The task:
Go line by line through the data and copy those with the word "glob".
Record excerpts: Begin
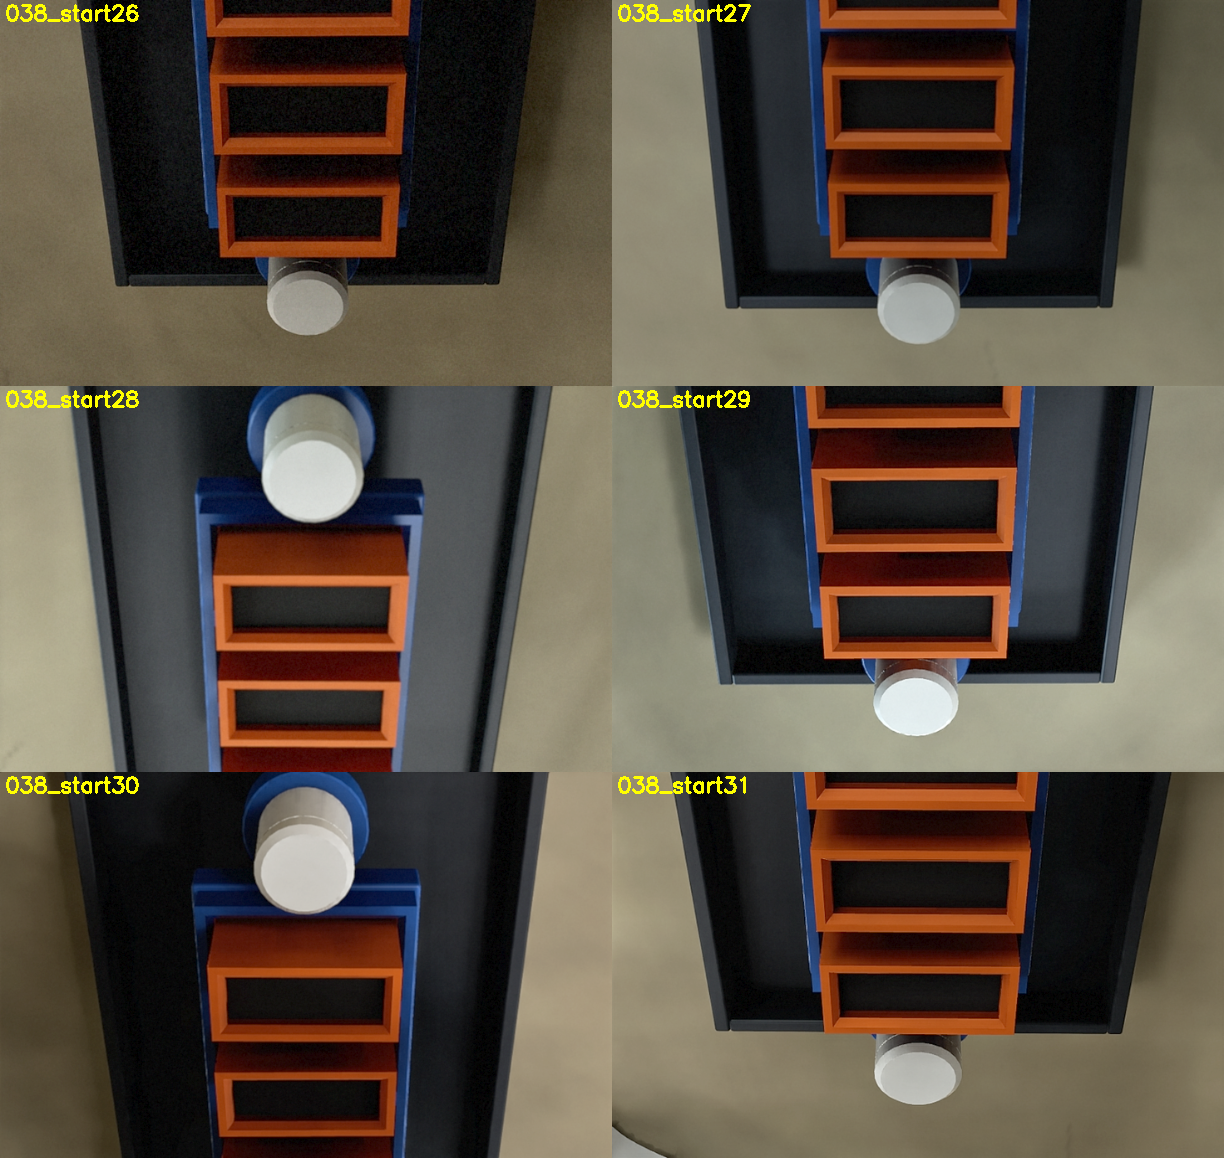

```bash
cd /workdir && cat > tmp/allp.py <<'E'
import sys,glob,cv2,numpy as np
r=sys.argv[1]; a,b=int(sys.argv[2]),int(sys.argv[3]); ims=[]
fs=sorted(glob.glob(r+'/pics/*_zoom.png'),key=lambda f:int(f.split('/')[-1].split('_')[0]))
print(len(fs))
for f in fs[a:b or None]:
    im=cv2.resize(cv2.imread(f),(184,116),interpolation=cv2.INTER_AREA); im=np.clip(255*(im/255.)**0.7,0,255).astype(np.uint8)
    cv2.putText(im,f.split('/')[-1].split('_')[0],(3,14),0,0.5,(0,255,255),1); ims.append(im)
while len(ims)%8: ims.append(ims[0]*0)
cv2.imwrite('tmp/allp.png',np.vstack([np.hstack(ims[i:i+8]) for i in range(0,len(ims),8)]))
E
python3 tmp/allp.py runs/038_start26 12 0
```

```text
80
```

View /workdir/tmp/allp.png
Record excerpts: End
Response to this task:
import sys,glob,cv2,numpy as np
fs=sorted(glob.glob(r+'/pics/*_zoom.png'),key=lambda f:int(f.split('/')[-1].split('_')[0]))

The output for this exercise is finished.